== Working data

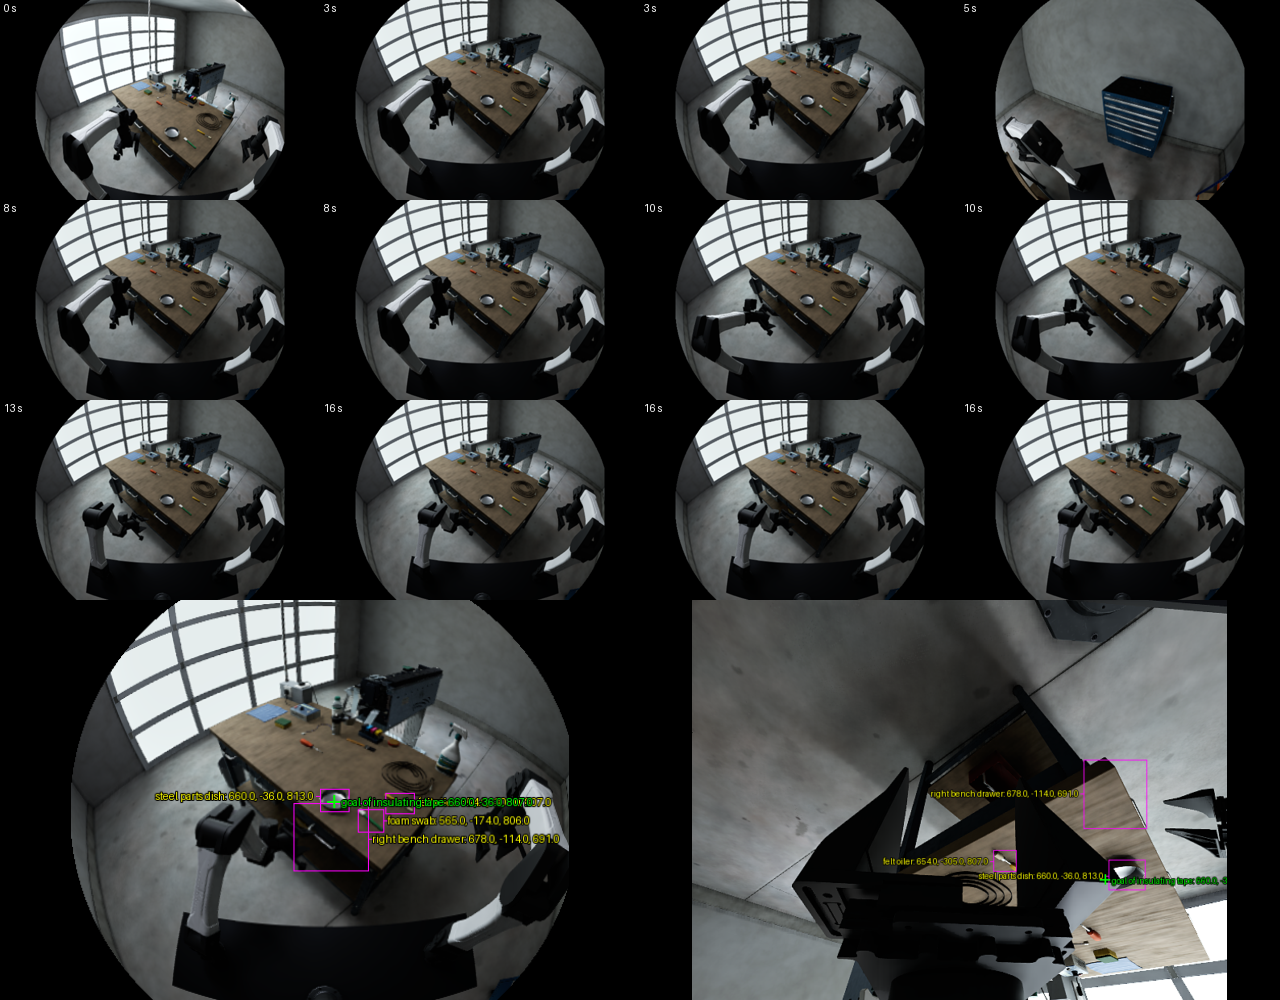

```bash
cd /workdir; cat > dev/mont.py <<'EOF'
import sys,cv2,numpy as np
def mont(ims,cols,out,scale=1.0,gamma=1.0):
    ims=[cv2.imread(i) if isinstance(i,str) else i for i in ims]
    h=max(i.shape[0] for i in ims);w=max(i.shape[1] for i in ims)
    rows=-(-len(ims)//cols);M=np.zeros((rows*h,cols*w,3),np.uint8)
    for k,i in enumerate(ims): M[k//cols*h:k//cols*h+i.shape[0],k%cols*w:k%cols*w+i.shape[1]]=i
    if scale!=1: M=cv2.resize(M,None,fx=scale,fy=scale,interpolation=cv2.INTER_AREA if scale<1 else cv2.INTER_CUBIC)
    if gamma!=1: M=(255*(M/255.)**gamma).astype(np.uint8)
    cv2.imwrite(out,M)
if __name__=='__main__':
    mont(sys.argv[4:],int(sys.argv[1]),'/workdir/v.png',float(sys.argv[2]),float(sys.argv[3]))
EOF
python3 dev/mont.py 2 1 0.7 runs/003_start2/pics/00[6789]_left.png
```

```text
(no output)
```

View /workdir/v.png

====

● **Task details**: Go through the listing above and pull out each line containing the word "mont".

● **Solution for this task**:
cd /workdir; cat > dev/mont.py <<'EOF'
def mont(ims,cols,out,scale=1.0,gamma=1.0):
    mont(sys.argv[4:],int(sys.argv[1]),'/workdir/v.png',float(sys.argv[2]),float(sys.argv[3]))
python3 dev/mont.py 2 1 0.7 runs/003_start2/pics/00[6789]_left.png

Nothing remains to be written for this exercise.